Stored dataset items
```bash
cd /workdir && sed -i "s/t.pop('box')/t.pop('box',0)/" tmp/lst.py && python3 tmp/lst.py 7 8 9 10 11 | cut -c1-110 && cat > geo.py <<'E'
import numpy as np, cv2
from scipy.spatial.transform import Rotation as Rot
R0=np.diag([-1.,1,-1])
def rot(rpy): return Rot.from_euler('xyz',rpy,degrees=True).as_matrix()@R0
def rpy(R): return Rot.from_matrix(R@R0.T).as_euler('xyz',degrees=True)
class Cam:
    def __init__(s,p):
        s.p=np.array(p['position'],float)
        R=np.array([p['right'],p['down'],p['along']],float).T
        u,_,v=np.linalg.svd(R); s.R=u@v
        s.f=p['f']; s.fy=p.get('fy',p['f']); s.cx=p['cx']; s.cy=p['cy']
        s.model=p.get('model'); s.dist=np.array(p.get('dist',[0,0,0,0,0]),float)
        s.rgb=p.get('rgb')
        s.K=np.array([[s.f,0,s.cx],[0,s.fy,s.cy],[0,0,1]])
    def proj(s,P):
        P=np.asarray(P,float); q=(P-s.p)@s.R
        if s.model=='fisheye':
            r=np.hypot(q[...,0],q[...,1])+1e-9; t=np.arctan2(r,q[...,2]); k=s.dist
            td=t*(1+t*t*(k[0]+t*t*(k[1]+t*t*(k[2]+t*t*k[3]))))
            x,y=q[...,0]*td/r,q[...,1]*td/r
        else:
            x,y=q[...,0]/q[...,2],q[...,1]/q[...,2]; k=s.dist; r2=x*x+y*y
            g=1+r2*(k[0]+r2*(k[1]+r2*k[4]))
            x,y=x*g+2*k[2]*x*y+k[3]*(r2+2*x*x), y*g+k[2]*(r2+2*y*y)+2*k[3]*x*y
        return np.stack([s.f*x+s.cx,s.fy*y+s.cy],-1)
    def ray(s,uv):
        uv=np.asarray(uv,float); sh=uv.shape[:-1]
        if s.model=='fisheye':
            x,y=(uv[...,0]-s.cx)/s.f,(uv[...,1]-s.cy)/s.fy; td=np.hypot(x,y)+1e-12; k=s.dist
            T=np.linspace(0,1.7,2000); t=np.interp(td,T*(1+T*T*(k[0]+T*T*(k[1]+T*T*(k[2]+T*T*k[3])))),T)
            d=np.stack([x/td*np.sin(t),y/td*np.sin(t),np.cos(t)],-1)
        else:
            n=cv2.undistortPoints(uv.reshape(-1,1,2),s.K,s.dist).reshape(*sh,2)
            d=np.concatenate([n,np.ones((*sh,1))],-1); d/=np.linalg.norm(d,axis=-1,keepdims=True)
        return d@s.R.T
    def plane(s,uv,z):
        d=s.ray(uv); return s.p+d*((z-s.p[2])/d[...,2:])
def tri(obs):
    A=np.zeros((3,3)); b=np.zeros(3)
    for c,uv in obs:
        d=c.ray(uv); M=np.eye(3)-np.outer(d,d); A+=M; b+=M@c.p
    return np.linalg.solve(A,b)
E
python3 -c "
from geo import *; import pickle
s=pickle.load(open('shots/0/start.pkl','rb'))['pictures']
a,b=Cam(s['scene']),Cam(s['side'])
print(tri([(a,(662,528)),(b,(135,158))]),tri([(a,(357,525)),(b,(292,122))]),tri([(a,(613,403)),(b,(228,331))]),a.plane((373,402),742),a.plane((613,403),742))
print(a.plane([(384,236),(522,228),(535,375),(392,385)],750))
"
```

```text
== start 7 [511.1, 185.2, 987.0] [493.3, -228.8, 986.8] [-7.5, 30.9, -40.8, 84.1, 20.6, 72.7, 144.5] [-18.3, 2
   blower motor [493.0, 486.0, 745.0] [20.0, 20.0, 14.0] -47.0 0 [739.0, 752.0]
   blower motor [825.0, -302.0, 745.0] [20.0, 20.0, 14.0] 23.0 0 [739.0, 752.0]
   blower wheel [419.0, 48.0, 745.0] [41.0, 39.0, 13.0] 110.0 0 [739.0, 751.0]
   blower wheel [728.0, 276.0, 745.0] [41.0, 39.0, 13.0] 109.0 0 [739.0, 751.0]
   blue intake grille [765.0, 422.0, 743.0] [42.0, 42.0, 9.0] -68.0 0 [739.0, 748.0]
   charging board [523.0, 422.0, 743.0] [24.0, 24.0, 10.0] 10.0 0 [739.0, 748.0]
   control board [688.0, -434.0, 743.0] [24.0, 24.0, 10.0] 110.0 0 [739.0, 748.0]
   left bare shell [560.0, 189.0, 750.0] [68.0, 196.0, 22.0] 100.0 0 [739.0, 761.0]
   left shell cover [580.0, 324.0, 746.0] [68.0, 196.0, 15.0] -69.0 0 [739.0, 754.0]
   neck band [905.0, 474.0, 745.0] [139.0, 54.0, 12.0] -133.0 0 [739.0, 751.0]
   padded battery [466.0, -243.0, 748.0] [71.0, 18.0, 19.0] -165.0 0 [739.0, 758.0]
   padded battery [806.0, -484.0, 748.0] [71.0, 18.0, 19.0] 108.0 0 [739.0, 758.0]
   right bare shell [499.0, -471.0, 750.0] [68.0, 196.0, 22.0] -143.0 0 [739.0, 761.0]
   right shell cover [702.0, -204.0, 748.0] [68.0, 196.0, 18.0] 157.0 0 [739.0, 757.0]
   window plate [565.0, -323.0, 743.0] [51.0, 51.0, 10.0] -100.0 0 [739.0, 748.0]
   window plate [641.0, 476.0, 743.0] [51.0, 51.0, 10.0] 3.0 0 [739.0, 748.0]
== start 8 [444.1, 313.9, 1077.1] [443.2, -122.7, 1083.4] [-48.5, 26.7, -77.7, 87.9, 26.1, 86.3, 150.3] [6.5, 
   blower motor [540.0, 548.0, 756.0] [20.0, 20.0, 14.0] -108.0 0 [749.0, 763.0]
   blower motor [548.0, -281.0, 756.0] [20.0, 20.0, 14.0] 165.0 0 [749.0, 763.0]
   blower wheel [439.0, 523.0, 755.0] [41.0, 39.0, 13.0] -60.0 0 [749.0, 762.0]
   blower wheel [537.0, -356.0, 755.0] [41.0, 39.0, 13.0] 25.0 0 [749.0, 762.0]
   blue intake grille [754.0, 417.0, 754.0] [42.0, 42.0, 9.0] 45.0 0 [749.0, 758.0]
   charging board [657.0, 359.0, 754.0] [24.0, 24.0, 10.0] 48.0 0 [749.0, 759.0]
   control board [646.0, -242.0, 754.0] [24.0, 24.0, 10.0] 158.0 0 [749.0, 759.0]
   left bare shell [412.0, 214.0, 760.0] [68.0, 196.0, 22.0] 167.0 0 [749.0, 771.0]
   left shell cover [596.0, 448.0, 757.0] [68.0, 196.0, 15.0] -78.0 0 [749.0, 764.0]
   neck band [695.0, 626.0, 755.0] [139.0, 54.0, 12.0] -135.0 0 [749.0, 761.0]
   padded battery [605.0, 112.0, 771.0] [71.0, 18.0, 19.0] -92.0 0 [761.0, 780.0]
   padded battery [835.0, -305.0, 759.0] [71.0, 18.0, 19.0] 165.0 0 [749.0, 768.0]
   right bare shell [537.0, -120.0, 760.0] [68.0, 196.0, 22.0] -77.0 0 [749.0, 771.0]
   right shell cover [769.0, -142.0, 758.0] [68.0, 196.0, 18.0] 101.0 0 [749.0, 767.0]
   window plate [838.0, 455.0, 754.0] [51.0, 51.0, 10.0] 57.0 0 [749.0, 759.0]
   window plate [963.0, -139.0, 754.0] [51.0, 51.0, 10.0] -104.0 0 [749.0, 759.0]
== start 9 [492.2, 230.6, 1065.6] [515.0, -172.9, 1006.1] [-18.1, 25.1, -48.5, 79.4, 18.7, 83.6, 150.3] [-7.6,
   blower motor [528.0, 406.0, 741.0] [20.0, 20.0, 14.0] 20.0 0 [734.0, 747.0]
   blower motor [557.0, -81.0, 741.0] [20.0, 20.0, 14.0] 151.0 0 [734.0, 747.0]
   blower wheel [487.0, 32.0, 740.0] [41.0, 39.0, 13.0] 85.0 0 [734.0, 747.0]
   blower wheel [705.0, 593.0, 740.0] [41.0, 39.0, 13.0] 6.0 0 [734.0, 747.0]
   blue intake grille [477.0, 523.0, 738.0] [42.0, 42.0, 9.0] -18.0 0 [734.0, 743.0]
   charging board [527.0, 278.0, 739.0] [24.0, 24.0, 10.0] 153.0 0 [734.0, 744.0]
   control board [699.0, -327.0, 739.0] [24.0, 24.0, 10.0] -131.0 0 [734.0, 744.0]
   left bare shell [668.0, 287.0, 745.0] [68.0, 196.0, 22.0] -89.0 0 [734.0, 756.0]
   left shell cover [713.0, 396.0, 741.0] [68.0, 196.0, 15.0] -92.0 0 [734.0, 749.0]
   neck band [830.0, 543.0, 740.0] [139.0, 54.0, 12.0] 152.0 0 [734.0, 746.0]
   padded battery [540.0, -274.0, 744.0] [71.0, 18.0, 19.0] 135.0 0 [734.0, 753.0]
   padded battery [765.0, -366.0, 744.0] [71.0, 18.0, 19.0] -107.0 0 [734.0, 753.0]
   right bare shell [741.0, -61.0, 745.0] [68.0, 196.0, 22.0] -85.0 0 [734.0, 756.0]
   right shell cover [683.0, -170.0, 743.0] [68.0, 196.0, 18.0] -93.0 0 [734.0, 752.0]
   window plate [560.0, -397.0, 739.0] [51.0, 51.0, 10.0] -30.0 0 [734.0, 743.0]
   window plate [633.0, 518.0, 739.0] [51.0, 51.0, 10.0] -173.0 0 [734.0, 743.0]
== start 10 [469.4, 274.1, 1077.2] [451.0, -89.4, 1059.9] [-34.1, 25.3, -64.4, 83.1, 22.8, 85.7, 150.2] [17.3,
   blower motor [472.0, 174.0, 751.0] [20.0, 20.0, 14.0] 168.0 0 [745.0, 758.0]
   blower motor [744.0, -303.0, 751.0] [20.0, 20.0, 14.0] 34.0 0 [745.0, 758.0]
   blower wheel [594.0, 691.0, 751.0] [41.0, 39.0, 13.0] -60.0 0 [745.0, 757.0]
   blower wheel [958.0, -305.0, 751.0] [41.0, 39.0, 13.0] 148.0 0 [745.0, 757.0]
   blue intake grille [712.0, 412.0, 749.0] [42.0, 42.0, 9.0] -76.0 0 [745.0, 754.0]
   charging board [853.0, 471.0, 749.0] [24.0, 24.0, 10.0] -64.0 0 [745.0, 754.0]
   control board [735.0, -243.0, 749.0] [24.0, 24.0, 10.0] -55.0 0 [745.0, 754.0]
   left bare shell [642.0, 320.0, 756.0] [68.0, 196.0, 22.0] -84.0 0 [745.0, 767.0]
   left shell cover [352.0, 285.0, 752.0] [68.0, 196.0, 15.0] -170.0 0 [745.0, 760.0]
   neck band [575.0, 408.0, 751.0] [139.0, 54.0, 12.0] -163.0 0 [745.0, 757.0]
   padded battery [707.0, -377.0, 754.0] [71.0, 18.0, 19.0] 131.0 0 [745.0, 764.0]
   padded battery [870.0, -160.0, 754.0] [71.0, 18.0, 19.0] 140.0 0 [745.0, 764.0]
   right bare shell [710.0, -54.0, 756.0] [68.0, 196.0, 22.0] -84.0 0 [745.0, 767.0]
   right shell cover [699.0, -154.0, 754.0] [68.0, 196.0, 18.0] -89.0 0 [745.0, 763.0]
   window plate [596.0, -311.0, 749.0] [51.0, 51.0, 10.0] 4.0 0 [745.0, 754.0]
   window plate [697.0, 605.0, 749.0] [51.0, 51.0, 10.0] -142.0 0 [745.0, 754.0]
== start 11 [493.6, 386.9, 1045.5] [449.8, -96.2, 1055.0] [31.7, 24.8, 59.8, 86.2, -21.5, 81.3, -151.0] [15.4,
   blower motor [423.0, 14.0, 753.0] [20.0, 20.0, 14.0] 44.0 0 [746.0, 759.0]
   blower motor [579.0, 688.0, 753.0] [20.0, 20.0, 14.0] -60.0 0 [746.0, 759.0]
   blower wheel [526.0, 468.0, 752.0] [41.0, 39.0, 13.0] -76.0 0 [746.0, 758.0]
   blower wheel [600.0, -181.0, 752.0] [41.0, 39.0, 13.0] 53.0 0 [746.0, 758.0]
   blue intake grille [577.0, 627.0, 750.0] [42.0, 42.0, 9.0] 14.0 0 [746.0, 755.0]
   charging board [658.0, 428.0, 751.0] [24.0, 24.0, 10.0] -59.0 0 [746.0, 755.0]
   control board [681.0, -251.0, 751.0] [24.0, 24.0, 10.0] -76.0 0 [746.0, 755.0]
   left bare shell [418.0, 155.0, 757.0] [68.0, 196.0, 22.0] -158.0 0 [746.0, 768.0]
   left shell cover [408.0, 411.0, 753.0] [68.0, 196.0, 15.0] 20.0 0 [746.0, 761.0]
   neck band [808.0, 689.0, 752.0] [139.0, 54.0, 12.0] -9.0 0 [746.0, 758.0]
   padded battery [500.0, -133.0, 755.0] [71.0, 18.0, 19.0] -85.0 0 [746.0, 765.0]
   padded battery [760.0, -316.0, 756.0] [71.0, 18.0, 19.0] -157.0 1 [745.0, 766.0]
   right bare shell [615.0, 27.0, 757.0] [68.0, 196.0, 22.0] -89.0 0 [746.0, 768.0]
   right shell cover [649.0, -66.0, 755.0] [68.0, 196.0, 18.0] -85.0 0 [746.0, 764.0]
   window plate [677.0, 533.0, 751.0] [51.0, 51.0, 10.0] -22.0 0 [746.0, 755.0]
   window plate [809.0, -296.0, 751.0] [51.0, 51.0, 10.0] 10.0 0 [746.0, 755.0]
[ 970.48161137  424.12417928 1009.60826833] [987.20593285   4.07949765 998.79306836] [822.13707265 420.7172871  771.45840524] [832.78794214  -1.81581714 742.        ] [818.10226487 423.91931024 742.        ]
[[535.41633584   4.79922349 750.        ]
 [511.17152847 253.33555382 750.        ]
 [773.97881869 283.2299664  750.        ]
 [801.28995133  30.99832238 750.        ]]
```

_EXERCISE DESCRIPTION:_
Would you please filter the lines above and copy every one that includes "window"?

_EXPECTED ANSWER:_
   window plate [565.0, -323.0, 743.0] [51.0, 51.0, 10.0] -100.0 0 [739.0, 748.0]
   window plate [641.0, 476.0, 743.0] [51.0, 51.0, 10.0] 3.0 0 [739.0, 748.0]
   window plate [838.0, 455.0, 754.0] [51.0, 51.0, 10.0] 57.0 0 [749.0, 759.0]
   window plate [963.0, -139.0, 754.0] [51.0, 51.0, 10.0] -104.0 0 [749.0, 759.0]
   window plate [560.0, -397.0, 739.0] [51.0, 51.0, 10.0] -30.0 0 [734.0, 743.0]
   window plate [633.0, 518.0, 739.0] [51.0, 51.0, 10.0] -173.0 0 [734.0, 743.0]
   window plate [596.0, -311.0, 749.0] [51.0, 51.0, 10.0] 4.0 0 [745.0, 754.0]
   window plate [697.0, 605.0, 749.0] [51.0, 51.0, 10.0] -142.0 0 [745.0, 754.0]
   window plate [677.0, 533.0, 751.0] [51.0, 51.0, 10.0] -22.0 0 [746.0, 755.0]
   window plate [809.0, -296.0, 751.0] [51.0, 51.0, 10.0] 10.0 0 [746.0, 755.0]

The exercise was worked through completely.